I could ask the users to write Clara rules on their namespaces and then call mk-session with all the relevant IRuleSources. But I would prefer to keep Clara as an implementation detail, and have a more standard API in which callers register callbacks.

Is this the wrong way to about things? Would you say the use case is legitimate?

brunoV avatar Jun 25 '14 13:06 brunoV

As a clarification, this version works:

(ns nag.test-locals
  (:require [clara.rules :refer :all]))

(defrecord Message [message])

(def f #(println "It worked!" %))

(defrule foo
  [?f <- Message]
  =>
  (f ?f))

(-> (mk-session)
    (insert (->Message "hi!"))
    fire-rules)

;;; It worked! #test_locals.Message{:message hi!}

brunoV avatar Jun 25 '14 13:06 brunoV

I hadn't anticipated this usage pattern, so defrule does simply ignore the surrounding context. Fortunately it should be a simple change to support this behavior. The underlying logic in clara.rules.dsl/parse-rule captures the env, so we just need to update defrule to pass it down. (Right now, defrule simply passes an empty env to parse-rule, but we should be able to safely grab &env in the macro itself.)

I'll probably have time tonight to make this change. Placing def* in blocks isn't common but there are legit use cases to do so, so we should behave in an unsurprising manner here.
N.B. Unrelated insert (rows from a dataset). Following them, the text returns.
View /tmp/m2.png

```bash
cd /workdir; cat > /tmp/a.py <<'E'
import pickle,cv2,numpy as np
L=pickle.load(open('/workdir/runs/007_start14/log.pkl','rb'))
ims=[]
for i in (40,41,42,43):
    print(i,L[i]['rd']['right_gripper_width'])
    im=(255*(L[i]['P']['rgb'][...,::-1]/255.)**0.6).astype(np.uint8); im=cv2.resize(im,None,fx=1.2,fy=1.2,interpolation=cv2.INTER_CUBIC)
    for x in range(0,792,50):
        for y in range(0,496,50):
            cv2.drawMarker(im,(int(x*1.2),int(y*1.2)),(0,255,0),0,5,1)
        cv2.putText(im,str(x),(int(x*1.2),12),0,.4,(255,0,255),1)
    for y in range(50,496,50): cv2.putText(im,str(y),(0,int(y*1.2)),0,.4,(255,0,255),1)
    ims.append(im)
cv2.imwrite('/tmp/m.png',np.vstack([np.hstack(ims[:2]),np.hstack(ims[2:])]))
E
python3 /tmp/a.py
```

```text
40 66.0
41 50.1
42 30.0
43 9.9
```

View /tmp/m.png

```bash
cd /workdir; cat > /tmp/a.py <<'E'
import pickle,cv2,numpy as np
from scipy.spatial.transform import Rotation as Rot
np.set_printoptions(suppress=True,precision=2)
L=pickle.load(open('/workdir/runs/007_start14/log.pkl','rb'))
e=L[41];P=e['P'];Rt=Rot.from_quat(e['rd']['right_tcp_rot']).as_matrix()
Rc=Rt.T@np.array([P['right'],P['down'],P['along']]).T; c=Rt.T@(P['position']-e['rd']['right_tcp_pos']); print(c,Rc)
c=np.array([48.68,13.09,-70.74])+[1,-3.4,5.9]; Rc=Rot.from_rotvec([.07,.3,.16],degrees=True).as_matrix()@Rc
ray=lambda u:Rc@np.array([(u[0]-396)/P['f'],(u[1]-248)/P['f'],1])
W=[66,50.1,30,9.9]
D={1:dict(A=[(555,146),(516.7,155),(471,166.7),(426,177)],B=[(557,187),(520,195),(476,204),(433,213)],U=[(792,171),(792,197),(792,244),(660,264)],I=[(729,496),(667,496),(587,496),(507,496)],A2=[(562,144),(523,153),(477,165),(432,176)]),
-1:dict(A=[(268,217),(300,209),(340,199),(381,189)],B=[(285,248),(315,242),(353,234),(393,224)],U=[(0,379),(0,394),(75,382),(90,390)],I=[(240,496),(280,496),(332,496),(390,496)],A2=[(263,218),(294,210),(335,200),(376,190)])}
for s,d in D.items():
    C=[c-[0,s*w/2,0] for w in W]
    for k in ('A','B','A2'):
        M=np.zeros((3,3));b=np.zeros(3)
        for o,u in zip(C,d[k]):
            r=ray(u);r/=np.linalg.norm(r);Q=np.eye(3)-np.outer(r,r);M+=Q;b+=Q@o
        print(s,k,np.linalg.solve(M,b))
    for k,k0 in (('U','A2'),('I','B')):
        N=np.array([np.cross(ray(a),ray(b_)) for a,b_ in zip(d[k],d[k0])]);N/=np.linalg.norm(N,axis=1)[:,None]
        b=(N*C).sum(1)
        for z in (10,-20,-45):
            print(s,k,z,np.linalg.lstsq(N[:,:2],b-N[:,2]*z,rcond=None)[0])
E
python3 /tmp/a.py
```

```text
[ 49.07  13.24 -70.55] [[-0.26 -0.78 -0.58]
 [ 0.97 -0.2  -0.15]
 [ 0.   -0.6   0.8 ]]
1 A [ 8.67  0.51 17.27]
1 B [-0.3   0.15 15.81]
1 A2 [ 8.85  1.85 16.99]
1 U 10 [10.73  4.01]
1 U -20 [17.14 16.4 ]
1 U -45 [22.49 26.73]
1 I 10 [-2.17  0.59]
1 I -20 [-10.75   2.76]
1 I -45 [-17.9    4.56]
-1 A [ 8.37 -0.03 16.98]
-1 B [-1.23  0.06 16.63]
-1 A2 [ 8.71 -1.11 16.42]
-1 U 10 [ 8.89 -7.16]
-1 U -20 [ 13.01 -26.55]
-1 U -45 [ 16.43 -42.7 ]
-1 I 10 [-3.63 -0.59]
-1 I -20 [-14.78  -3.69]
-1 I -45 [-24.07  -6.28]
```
Another option to consider for your particular use case is to simply place the user-provided callbacks in a fact matched by the rules. For instance, if you had a "Callbacks" type that contained user-provided closures. Your library could insert that Callbacks instance into the working memory, match it on the left-hand side, and invoke the callbacks on the right-hand side. I'm not sure if this makes sense for your use case or not, but it might be simpler to express their needs in terms of facts in the working memory as opposed to the closed environment around rules. (Just a thought...I don't know the problem space well enough to say whether this is better than what you're doing now.)

rbrush avatar Jun 25 '14 15:06 rbrush

That's a great suggestion, @rbrush, and I think it would be sufficient for my needs. Funny, I had another problem that I struggled with for a while and I solved it somewhat elegantly by adding a new fact type. It seems that I still need to get used to the rule-based way of thinking :)

I agree with you that calling def* within a block is not common -- earlier I was looking for something that would return an anonymous rule. The closest I got was using clara.rules.dsl/parse-rule, but it seemed a bit low level and it still had the dynamic vs. lexical scope issue.

Maybe it makes sense to have a function in the main clara.rules namespace that does something like:

(let [lhs (...)
      rhs (...)
      rule (mk-rule {:lhs lhs :rhs rhs})]

  (-> (mk-session [rule] 'some.other.namespace)
  ...))

and behaves properly with regards to lexical scope.

However, I would ask you to consider holding off on adding anything or making any changes until you're convinced that it's the right thing. As of me, I think that adding a Callback type is the idiomatic thing to do here so I'm covered :)

Thank you for writing Clara by the way. I'm impressed by it, I'm planning on using it for my projects and I hope to contribute to it some time.

brunoV avatar Jun 25 '14 15:06 brunoV

Having a mk-rule in the main namespace makes sense. It would be a pretty simple to add on top of the underlying API. (That would only be supported in Clojure, not ClojureScript, since creating rules and sessions on the fly depends on eval, but that's probably okay.)

I'll think about the best path forward a bit. It sounds like you have an approach for your current need at least.

And I appreciate the kind words on Clara! It's been a fun project.